I wished I could do more to reassure him. “My husband has a great deal of experience locating missing persons. I can promise you he will do everything in his power to help find your daughter.”

“Grazie, signora,” he said.

We left the shop and walked to the river, following it to the Ponte alle Grazie, which would take us across the Arno near Santa Croce. “Do you really think something bad may have happened to Lena?” Cécile asked.

“Let us not forget that the original reason Colin wanted to come to Florence was because Kat’s house had twice been burgled,” I said. “Marzo wanted money, and the house may have something of value hidden in it. He might have been killed for trying to find it.”

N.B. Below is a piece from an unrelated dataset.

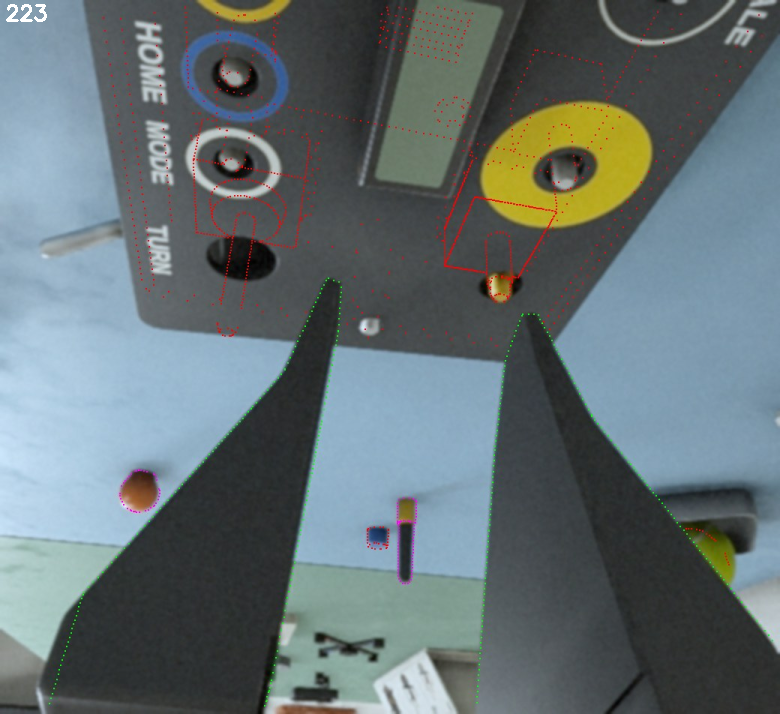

“And Lena could have known what he was doing,” Cécile said.

“Marzo’s connection to the house keeps niggling at me. It belongs to Kat, not Colin, and Marzo works with Darius, not my husband.”

“The legend of the treasure is known throughout the city. His interest in it needn’t have stemmed from anything to do with his work.”

“True. But if the household staff is involved in Crown business, which I suspect they are, Marzo may have been a frequent visitor to the house long before we ever arrived in Florence.”

“It would be much simpler for us to figure out what is going on if Monsieur Hargreaves would take us into his confidence,” Cécile said. “Surely he knows we can both be trusted.”

“Of course he does,” I said, “but it’s not always for him to decide whom he can tell what. There’s a man above him whom I believe supervises it all. He’s called Sir John Burman. I overheard him and Colin talking about the situation in Florence before we came here. He’s a decent, honorable man whose role is to protect the empire and all her citizens. I’ve never heard a word spoken against him and am confident that Colin would not follow his direction if he had even the slightest doubt as to his character.”

“I should like to meet this Sir John and explain to him that his goals would be met with far greater speed if he would let you and me help. I could persuade him.”

“I have infinite faith in your ability to persuade, but Sir John would never succumb to any such temptation. He is a man of unshakable principle.”

“That leaves us with you,” Cécile said. “Surely you could tempt Monsieur Hargreaves into telling us more. In exchange, you could give him timely updates of our own investigation instead of making him wait until we’ve solved the crime.”

A stab of guilt pierced my abdomen. If only she knew my proposal for just such an arrangement had resulted in my agreeing to give information without receiving anything in return. “It would be wrong of me to entice him to act against his principles.”

CĂ©cile narrowed her eyes and remained silent for the rest of the walk to Santa Croce. Colin had been right. Deceiving her was exacting a heavy price from me.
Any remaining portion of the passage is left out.